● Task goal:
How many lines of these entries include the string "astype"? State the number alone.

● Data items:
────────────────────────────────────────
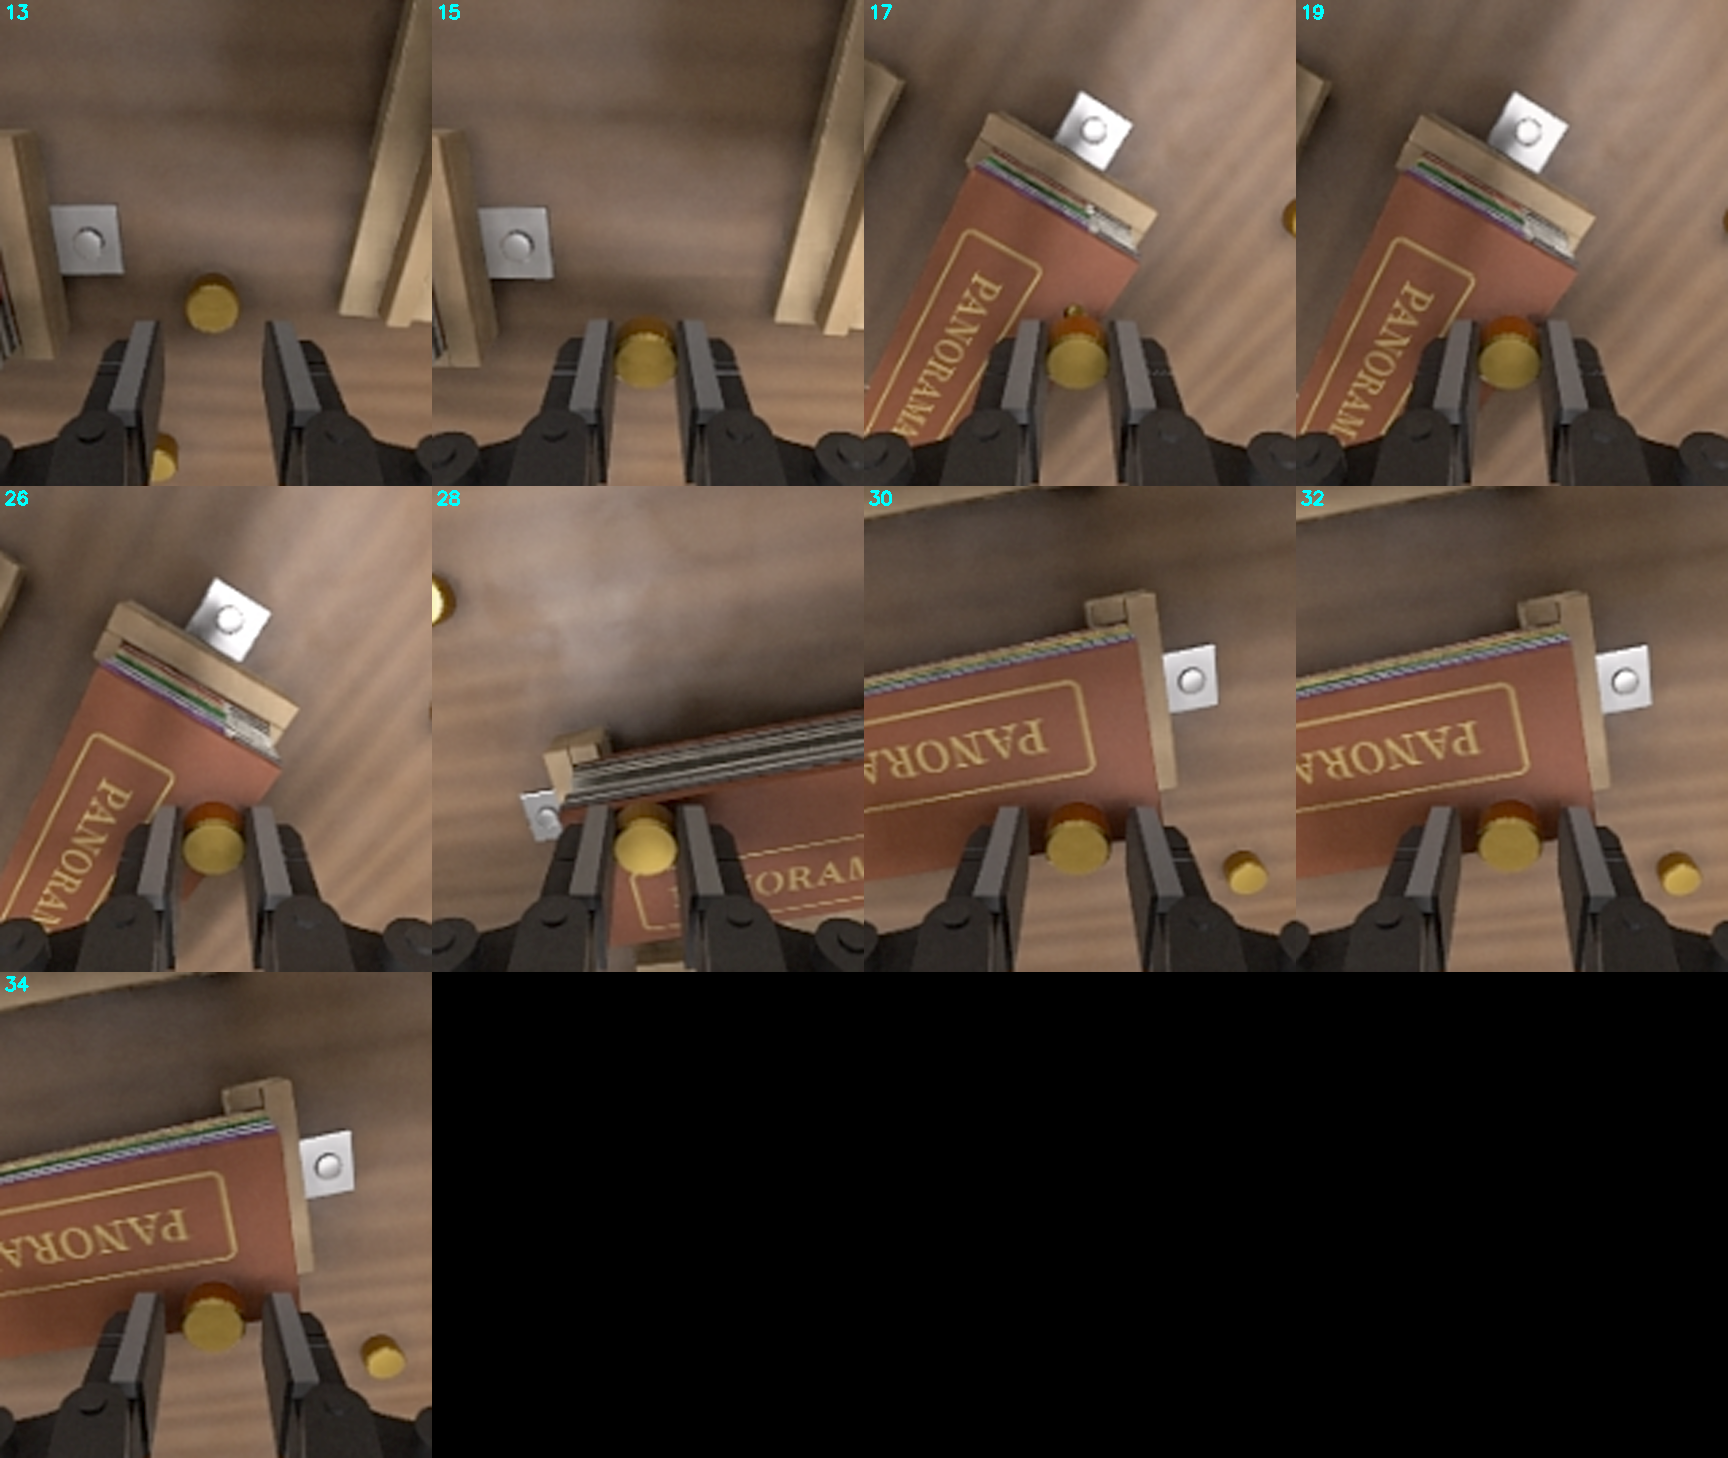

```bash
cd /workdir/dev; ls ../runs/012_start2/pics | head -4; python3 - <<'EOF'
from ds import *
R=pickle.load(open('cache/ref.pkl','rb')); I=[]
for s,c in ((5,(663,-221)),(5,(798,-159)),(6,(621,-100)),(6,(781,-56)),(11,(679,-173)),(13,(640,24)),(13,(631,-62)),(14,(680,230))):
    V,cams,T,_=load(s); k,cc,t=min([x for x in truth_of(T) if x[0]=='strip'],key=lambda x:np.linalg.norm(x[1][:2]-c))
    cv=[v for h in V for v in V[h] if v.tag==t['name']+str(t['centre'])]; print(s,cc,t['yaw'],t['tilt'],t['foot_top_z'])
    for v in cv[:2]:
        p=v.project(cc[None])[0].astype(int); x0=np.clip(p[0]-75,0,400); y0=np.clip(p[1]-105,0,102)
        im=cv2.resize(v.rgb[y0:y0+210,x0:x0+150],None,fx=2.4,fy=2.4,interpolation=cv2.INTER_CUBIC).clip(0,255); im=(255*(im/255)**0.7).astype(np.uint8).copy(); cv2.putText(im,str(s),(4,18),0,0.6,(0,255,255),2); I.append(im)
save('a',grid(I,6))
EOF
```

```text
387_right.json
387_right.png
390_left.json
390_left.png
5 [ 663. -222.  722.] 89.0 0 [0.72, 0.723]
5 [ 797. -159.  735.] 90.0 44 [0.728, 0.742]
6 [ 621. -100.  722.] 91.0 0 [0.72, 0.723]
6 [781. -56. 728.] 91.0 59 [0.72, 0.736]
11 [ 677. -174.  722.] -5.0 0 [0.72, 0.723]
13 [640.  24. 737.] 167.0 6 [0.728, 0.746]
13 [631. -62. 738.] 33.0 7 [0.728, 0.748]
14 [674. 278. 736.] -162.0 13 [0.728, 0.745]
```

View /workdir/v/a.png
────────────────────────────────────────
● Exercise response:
2